La nueva Almozara

 

Clara Jarné Garasa, IES Andalán

Hace unos meses me encontraba sentada en un banco de Los Jardines de Lisboa, esperando a una amiga, que como era habitual, siempre llegaba tarde a las citas. Se aproximó un anciano, con su bastón y una sonrisa en su rostro, y me preguntó si se podía sentar un ratito.
--La edad no perdona, hija --me comentó--. Acabo de salir de casa y las piernas ya no me tienen.

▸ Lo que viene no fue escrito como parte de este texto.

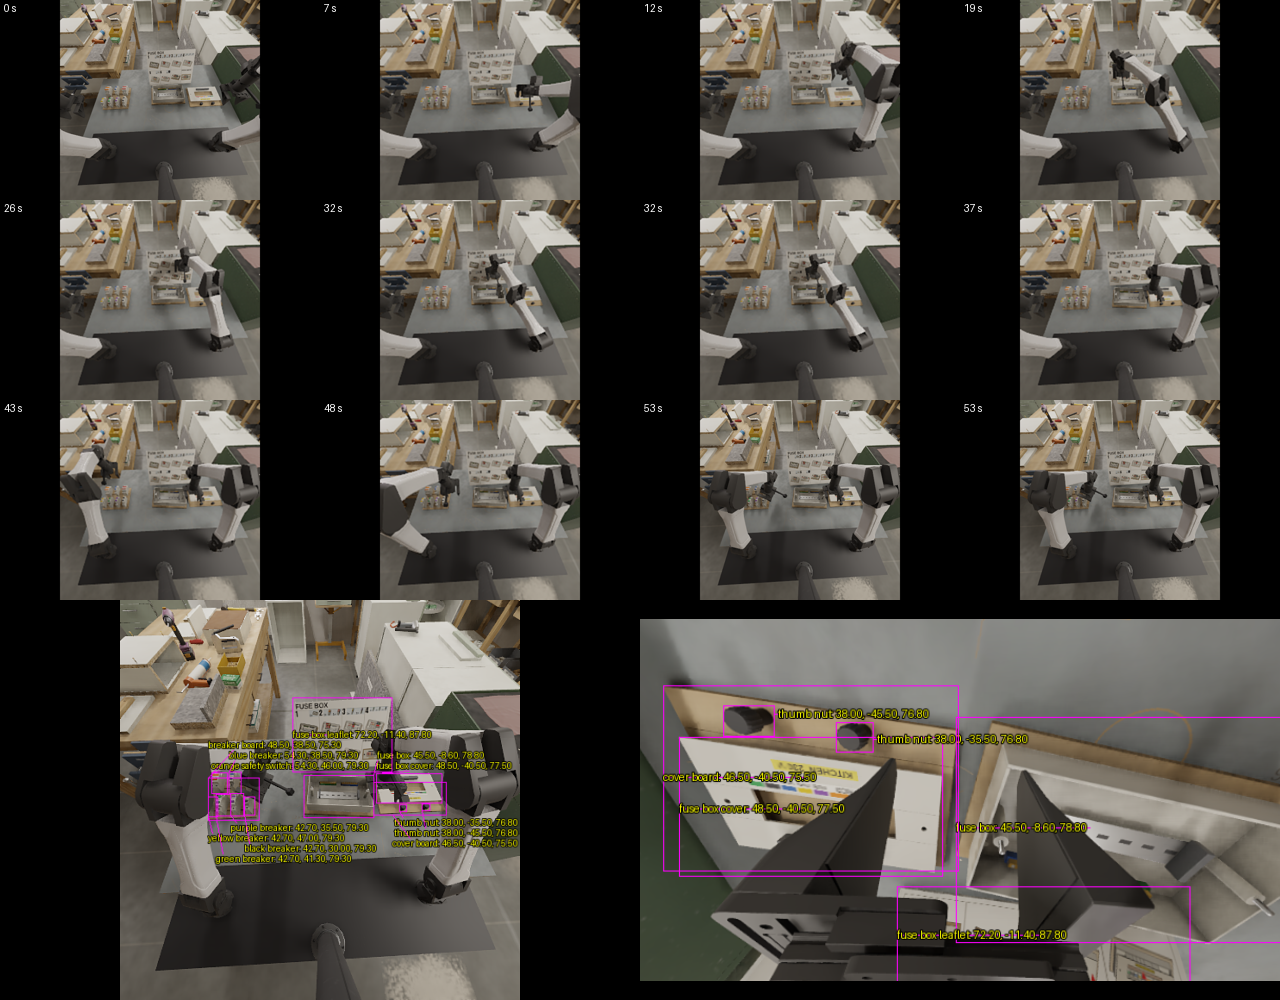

Tenía ganas de conversar, y por qué no decirlo, yo de escucharle. Estábamos mirando la estación Zaragoza Delicias. Era difícil no hacerlo, puesto que la teníamos junto frente a nuestros ojos.
--¡Cómo ha cambiado este barrio! --comentó--. Recuerdo cuando tenía tu edad. Todo esto eran huertas. Preciosas y fértiles huertas. Pero la vida no era fácil aquí. El humo constante, el olor, la contaminación que provenía de La Química, hacían del barrio un lugar poco acogedor. También he visto desaparecer las huertas, y cómo poco a poco se han ido sustituyendo por edificios.

Su conversación me encantaba. No conocía, ni podía imaginar, que este barrio, mi barrio, hubiera podido cambiar tanto.
--Miro este barrio y no lo conozco. Cierro los ojos y todavía veo La Química, las vías del tren, las huertas que ocupaban gran parte del barrio. Veo las tierras rojizas que lo caracterizaban. Veo a las gentes humildes que con su duro y sacrificado trabajo en la industria, sacaban a sus familias adelante. Pero si abro los ojos veo lo que nunca hubiera podido imaginar. Un barrio bonito, agradable. Un barrio donde el presente en nada se parece al pasado.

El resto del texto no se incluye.